Die Redaktion hat intensiv diskutiert: Sollen wir einem Mann, der wegen sexuellen Handlungen mit Minderjährigen im Gefängnis sass, eine Plattform geben? Wir haben uns für ein Gespräch entschieden und den Mann getroffen, der auf Bewährung frei ist. Weil er ein Mensch ist.
Wir wissen, dass für viele Leserinnen und Leser die Lektüre alles andere als angenehm ist. Auch uns fiel die Begegnung zwischendurch sehr schwer. Zwar hatten wir immer wieder Mitgefühl mit dem Mann, den wir Alois nennen. Er begehrt, was nicht sein darf, und wird dafür geächtet, ist einsam. Das hat er sich nicht ausgesucht: «Meine Neigung ist eine Strafe, ich wäre lieber normal», sagt er.
Ächten verhindert keine Übergriffe
Gleichzeitig verspürten wir Entsetzen. Wegen Alois’ fehlendem Schuldbewusstsein. Er ist überzeugt, dass die Übergriffe einigen Kindern nicht geschadet haben, dass sie es sogar selber wollten. Solche Aussagen sind typisch für einige Sexualstraftäter, sie versuchen, mit sich selber im Reinen zu bleiben.
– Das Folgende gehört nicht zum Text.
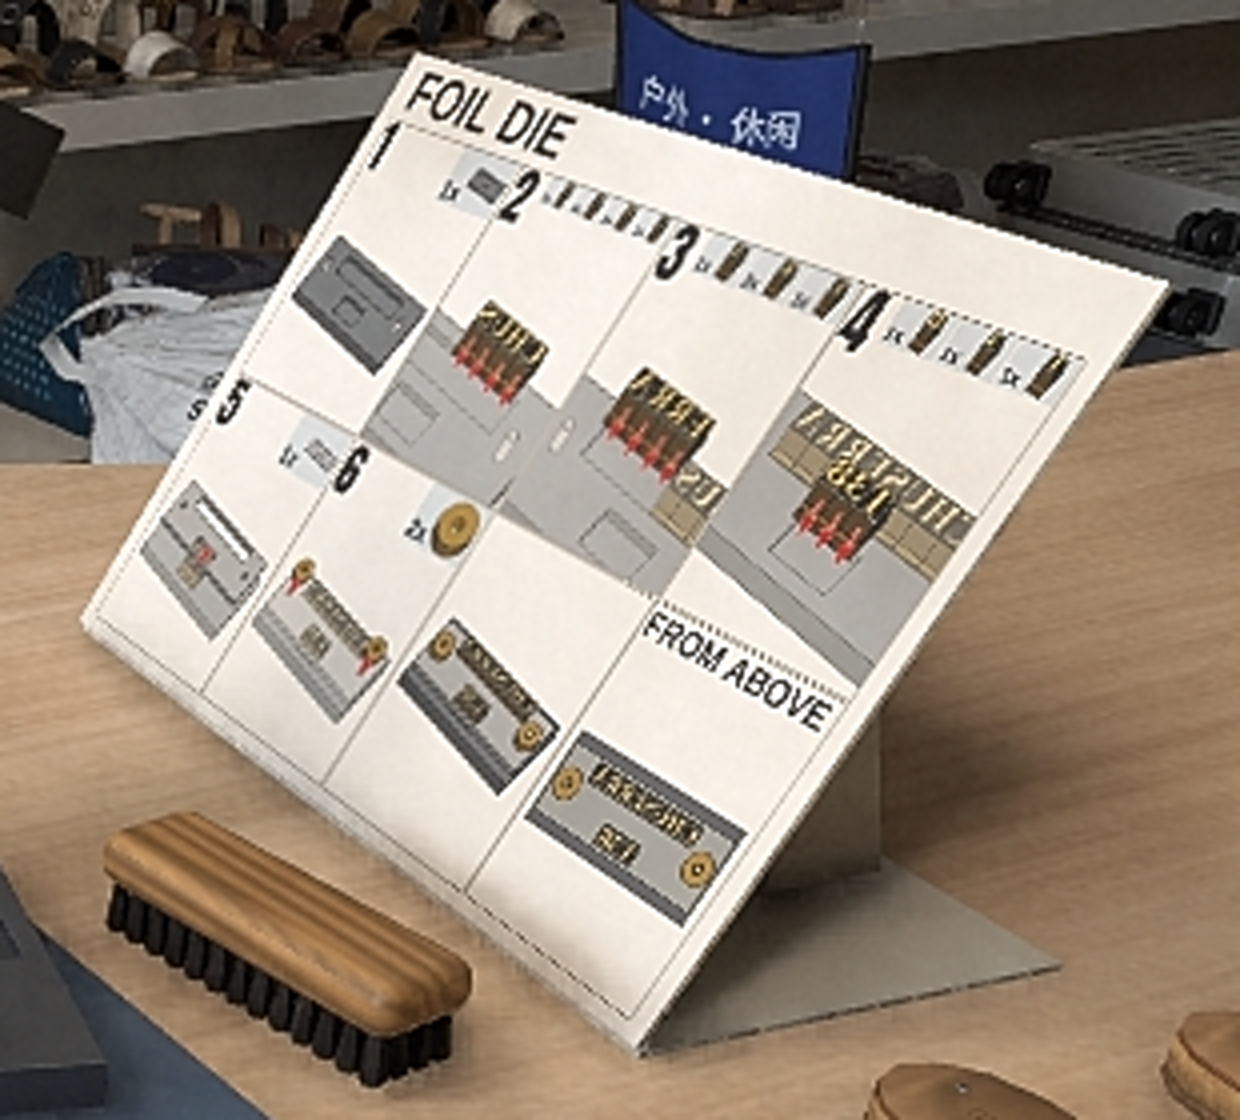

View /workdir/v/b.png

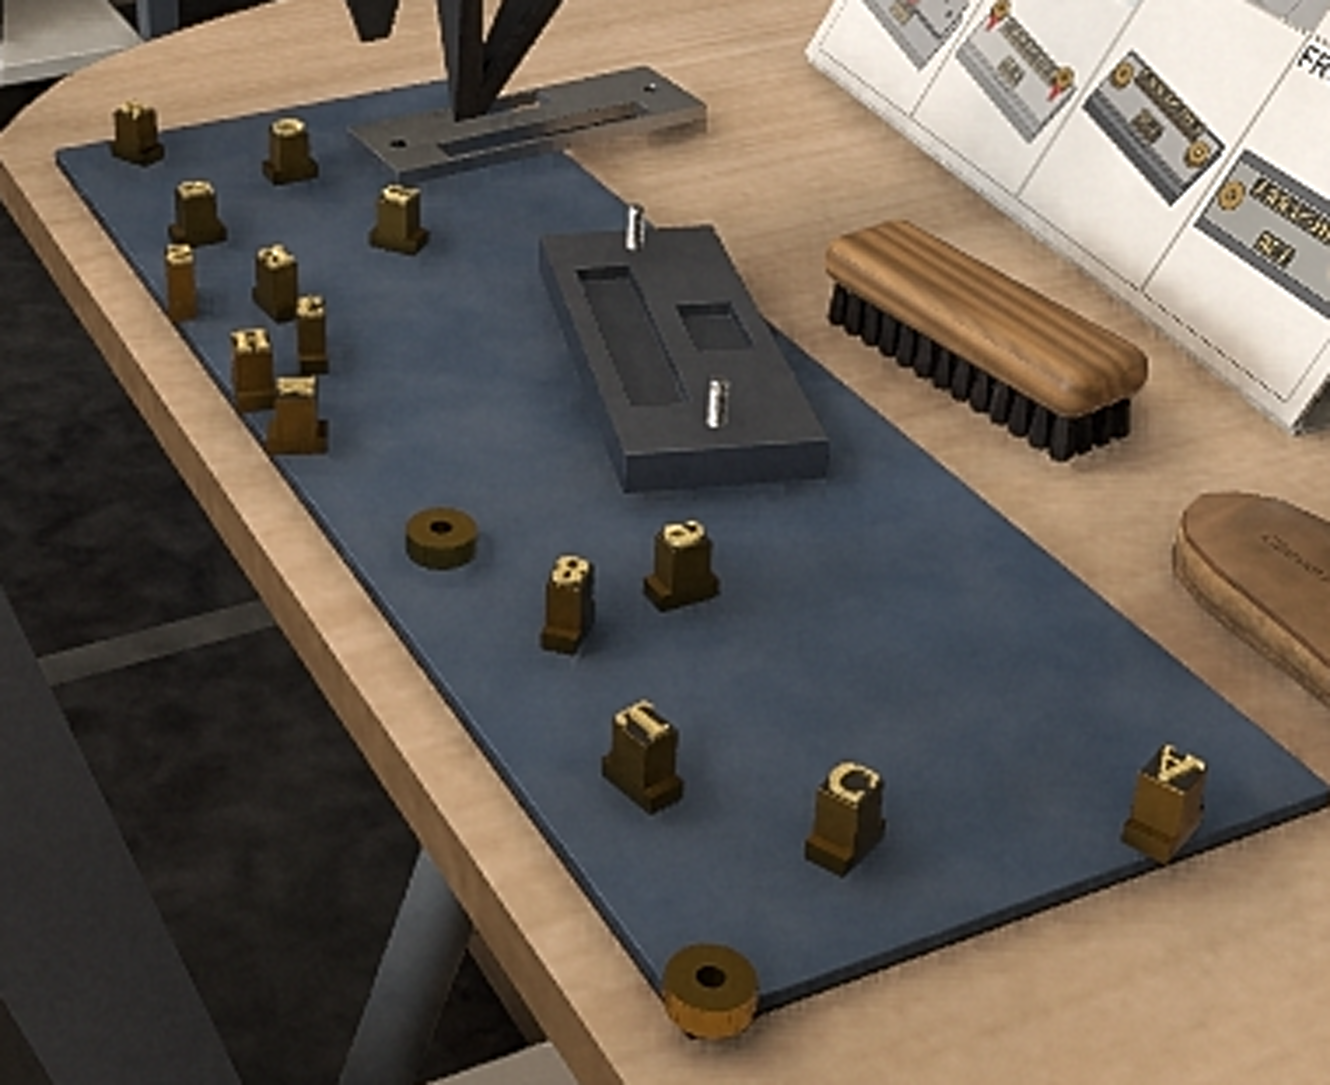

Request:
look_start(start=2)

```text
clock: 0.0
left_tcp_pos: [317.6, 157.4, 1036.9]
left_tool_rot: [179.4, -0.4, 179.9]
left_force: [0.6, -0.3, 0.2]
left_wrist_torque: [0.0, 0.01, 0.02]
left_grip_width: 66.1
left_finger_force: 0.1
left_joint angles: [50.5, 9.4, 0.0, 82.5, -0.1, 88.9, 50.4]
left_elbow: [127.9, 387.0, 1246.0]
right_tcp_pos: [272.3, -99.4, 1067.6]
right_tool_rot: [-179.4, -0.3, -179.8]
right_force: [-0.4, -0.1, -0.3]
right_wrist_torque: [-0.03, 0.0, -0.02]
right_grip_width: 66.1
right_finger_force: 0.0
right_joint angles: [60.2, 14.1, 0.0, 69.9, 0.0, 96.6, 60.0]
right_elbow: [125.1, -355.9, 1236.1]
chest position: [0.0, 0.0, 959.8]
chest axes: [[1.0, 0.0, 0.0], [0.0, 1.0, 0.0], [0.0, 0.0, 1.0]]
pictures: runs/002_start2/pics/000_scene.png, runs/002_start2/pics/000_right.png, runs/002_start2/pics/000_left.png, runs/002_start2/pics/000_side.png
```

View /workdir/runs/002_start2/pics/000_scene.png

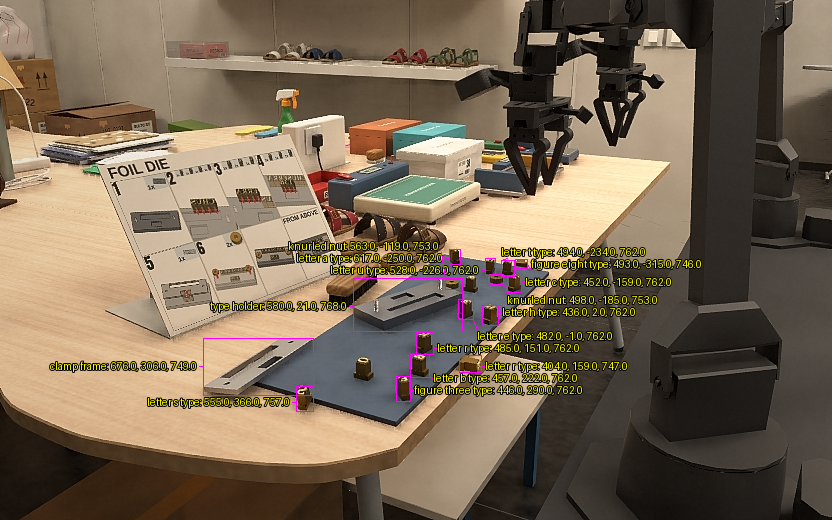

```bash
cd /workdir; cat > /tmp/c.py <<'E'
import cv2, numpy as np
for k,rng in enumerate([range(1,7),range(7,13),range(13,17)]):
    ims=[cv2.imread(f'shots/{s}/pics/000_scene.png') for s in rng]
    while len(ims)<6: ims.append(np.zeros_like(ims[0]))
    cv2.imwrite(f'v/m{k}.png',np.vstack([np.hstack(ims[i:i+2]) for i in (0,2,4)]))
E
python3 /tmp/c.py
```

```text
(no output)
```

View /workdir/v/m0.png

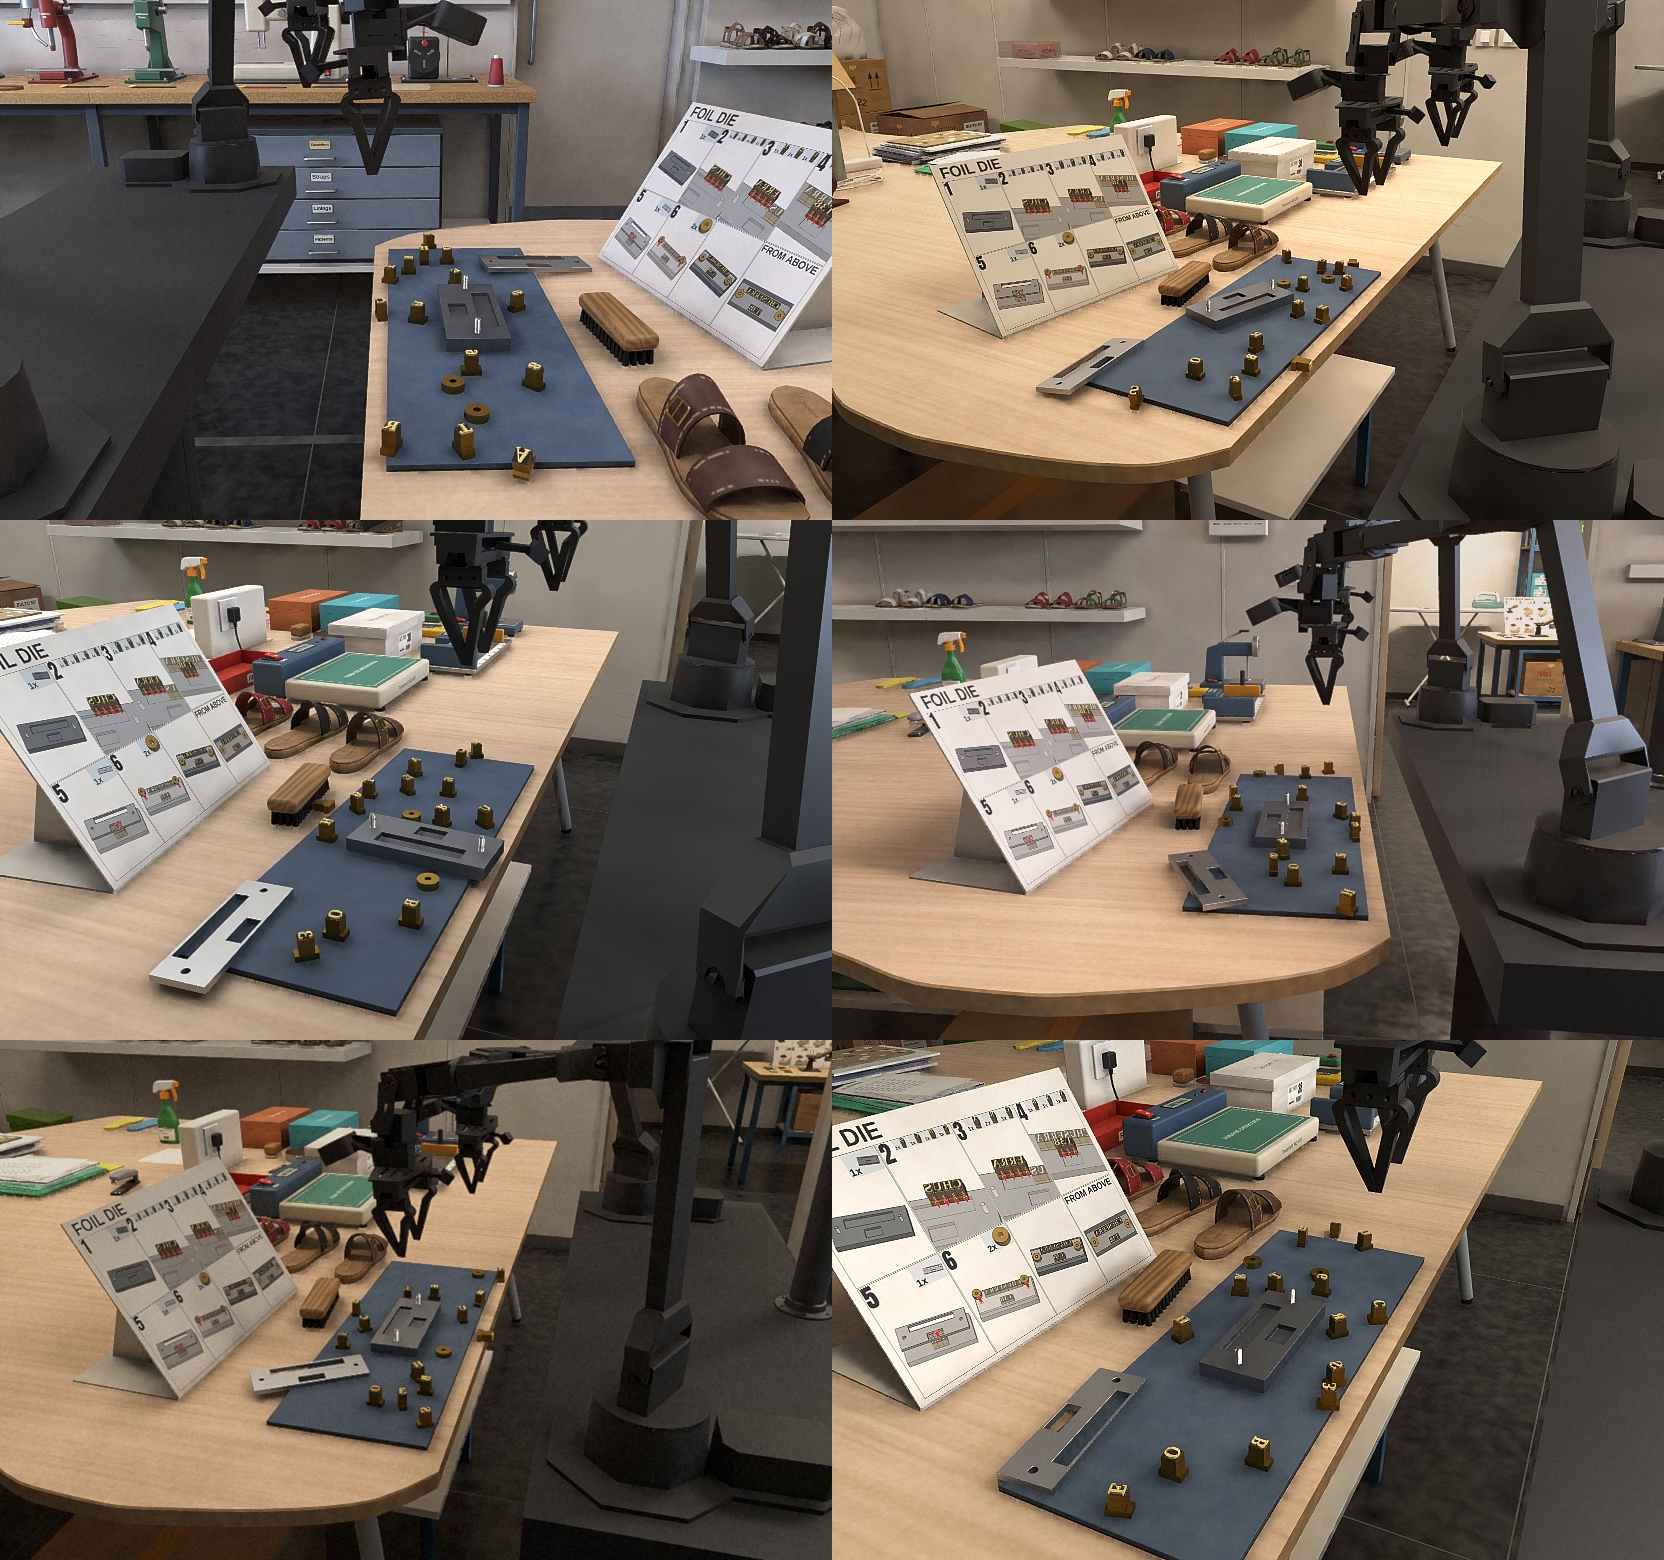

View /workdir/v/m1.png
Auf Kosten ihrer Opfer.
Dennoch sind wir nach der Recherche überzeugt: Es war richtig, mit Alois zu reden. Die Gesellschaft muss aufhören, Pädophile zu ächten. Erstens, weil sie – wie gesagt – Menschen sind. Zweitens, weil man so Übergriffe verhindern kann.
Lang nicht jeder Pädophile wird zum Täter! Manche beherrschen sich ein Leben lang und leiden. Andere begehen Suizid, um der Versuchung zu entkommen, einem Kind Leid zuzufügen.
Therapieren hilft allen
Die meisten trauen sich nicht, Hilfe zu suchen. Oder erhalten keine, so wie Alois. Mit 25 Jahren vertraute er sich zum ersten Mal einem Arzt an – und blitzte ab. Zehn Jahre später klopfte er bei einem Psychiater an – und wurde wieder weggeschickt.
Dabei zeigt die Forschung: Viele Pädophile können lernen, mit ihrer Neigung so umzugehen, dass sie nicht mehr von ihren sexuellen Fantasien getrieben werden – und nie zu Tätern werden, wie der Forensiker Marc Graf im Interview sagt. Der Knackpunkt: Je jünger die Männer sind, desto besser schlägt die Therapie an.
Das ist nicht nur besser für die Männer, sondern auch für die Kinder.